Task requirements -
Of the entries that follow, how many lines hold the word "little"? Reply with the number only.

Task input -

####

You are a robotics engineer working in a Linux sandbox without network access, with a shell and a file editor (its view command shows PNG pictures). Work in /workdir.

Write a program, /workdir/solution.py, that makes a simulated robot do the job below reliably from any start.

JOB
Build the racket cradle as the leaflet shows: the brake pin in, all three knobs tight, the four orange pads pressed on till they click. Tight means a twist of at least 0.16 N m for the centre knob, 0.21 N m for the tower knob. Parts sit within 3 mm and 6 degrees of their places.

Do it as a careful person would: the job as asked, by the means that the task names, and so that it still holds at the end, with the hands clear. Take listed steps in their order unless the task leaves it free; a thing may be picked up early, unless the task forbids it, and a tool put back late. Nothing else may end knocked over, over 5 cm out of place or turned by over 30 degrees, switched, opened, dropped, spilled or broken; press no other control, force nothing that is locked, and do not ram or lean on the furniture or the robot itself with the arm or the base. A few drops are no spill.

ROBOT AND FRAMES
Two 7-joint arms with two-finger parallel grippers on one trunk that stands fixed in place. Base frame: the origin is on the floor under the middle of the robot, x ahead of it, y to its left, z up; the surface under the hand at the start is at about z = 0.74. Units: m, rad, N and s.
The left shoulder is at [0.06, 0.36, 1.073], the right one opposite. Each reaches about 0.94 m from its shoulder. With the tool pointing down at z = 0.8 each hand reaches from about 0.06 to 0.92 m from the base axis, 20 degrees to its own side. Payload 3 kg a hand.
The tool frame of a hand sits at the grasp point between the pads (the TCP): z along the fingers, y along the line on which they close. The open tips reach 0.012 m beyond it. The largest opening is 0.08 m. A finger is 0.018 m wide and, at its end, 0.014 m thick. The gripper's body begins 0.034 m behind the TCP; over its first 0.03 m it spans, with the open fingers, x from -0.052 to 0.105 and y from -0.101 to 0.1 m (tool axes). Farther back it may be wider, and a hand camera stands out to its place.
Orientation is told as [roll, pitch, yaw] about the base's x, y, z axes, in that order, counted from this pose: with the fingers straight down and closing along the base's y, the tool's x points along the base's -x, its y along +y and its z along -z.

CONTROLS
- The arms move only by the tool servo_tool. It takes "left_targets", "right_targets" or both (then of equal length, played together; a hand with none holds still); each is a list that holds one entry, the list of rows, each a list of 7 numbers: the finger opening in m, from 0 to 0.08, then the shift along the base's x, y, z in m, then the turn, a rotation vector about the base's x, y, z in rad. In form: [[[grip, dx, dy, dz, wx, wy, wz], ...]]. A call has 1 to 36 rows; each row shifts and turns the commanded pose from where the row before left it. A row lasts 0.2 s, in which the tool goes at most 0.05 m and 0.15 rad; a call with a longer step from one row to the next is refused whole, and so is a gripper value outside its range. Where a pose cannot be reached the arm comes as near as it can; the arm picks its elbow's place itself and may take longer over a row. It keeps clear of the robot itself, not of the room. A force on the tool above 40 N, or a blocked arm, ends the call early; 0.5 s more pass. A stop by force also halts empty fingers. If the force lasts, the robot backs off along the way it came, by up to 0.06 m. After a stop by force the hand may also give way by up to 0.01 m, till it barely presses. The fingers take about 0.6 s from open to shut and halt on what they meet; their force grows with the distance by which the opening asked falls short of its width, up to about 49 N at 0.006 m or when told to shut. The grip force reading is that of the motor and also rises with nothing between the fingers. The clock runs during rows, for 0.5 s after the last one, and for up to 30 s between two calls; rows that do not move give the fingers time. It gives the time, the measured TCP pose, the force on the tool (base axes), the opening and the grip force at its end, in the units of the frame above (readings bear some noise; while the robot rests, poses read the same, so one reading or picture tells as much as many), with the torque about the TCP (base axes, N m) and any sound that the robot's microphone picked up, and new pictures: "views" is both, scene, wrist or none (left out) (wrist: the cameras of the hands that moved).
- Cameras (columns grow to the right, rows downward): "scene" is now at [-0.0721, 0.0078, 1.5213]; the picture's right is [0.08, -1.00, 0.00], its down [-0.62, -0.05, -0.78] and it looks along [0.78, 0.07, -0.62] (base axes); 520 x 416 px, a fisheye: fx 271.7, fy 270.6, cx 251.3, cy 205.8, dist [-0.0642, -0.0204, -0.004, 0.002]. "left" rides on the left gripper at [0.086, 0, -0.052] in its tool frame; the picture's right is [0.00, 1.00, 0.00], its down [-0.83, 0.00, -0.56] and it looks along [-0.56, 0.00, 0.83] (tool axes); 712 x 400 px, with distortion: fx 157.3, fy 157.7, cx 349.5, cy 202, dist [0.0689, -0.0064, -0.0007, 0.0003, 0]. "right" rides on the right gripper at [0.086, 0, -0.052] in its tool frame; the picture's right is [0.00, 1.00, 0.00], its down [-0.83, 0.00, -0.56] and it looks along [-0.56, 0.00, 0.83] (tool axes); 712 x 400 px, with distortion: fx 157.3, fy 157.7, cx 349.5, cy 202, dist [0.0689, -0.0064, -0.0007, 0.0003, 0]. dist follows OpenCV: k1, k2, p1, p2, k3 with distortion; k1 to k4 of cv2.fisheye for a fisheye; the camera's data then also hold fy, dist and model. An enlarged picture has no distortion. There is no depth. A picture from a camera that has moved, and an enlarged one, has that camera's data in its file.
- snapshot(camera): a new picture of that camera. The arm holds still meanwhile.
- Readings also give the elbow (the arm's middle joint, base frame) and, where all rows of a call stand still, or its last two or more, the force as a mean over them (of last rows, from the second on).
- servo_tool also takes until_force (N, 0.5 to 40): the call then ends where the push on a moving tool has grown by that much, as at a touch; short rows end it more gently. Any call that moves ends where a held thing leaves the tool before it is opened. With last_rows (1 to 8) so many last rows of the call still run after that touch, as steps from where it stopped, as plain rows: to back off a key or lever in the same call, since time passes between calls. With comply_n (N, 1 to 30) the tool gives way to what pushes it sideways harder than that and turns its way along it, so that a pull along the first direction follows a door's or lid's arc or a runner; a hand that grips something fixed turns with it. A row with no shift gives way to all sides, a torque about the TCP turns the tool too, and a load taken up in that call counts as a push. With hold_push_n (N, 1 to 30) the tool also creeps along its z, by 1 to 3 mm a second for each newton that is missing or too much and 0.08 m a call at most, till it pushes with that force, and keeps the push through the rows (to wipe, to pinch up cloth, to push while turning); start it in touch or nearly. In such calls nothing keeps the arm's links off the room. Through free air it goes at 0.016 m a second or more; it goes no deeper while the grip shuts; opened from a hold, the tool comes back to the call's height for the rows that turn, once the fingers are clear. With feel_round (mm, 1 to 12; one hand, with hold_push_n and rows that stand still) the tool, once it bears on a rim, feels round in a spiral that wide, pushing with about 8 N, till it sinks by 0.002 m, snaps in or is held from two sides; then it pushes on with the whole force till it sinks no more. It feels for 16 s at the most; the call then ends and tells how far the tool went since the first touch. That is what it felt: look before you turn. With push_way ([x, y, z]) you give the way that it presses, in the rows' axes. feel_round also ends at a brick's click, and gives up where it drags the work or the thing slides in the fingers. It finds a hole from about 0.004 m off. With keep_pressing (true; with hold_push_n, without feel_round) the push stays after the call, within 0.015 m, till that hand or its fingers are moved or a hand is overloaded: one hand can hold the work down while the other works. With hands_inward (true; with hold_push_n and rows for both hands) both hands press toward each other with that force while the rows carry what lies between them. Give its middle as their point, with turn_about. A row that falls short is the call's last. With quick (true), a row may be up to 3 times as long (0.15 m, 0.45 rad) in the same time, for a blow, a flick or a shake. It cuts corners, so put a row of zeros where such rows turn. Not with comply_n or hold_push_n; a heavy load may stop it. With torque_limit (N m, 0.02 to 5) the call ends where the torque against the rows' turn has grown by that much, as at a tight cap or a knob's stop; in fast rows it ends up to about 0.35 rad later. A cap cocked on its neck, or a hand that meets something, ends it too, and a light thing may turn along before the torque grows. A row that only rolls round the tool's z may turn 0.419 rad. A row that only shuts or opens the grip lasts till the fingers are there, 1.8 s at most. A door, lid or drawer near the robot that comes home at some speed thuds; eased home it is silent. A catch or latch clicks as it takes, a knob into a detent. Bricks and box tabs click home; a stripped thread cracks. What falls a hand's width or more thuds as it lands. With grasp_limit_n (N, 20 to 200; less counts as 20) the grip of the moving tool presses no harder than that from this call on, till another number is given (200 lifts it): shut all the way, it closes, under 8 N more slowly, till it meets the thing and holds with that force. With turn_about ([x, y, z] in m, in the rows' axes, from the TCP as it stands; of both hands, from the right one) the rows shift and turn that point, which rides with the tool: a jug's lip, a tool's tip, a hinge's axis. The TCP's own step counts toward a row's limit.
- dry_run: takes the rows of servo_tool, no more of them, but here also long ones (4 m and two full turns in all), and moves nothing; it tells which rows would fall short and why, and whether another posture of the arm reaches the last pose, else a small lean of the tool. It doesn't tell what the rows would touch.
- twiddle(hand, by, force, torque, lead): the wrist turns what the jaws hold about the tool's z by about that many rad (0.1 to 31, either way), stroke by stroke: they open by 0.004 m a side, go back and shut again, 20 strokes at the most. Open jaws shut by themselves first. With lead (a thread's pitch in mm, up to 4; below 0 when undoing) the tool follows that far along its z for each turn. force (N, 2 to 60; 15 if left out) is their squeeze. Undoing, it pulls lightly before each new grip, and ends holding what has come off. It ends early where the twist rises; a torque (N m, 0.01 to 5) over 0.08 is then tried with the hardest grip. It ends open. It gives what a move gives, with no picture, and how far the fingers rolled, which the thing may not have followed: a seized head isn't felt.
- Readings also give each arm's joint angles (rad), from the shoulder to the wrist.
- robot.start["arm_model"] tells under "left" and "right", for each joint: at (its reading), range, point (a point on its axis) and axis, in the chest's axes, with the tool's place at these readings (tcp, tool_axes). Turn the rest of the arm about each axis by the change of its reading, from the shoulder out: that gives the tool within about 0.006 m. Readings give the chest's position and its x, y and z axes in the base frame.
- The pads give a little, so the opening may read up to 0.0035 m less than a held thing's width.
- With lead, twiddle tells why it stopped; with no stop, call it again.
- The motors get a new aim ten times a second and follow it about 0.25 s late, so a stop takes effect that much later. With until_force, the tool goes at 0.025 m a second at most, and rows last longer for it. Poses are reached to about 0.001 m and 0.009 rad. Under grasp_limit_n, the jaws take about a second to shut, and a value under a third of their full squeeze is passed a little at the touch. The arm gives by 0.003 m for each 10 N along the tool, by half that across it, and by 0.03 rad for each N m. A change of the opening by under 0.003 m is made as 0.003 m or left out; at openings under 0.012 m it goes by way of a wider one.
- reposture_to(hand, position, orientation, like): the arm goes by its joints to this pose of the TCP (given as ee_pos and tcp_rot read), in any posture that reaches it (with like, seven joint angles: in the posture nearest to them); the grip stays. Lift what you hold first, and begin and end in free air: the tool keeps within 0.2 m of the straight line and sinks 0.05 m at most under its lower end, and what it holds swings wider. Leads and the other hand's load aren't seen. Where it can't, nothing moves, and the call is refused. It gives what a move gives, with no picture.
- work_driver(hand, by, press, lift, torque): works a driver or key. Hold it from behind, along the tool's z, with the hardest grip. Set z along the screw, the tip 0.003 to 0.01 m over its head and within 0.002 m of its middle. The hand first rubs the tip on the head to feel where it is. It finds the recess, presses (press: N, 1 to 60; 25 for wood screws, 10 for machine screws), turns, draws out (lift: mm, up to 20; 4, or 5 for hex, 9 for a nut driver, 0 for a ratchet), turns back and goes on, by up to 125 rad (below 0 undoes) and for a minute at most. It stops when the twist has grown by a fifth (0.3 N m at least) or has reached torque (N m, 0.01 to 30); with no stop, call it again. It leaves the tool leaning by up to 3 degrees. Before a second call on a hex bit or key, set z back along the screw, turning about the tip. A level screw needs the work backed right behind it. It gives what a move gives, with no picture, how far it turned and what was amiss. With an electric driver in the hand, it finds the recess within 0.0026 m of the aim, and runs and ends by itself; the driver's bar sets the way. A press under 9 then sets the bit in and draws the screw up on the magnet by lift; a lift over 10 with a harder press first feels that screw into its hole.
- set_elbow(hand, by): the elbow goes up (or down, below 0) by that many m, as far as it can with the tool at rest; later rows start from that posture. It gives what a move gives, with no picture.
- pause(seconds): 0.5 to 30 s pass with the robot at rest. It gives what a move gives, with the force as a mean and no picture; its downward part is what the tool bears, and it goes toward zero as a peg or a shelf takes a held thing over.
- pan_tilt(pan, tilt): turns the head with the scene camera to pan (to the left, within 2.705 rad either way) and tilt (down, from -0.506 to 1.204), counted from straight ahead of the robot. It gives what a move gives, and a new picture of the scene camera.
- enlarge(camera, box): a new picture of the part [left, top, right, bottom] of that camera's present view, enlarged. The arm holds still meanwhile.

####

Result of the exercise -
2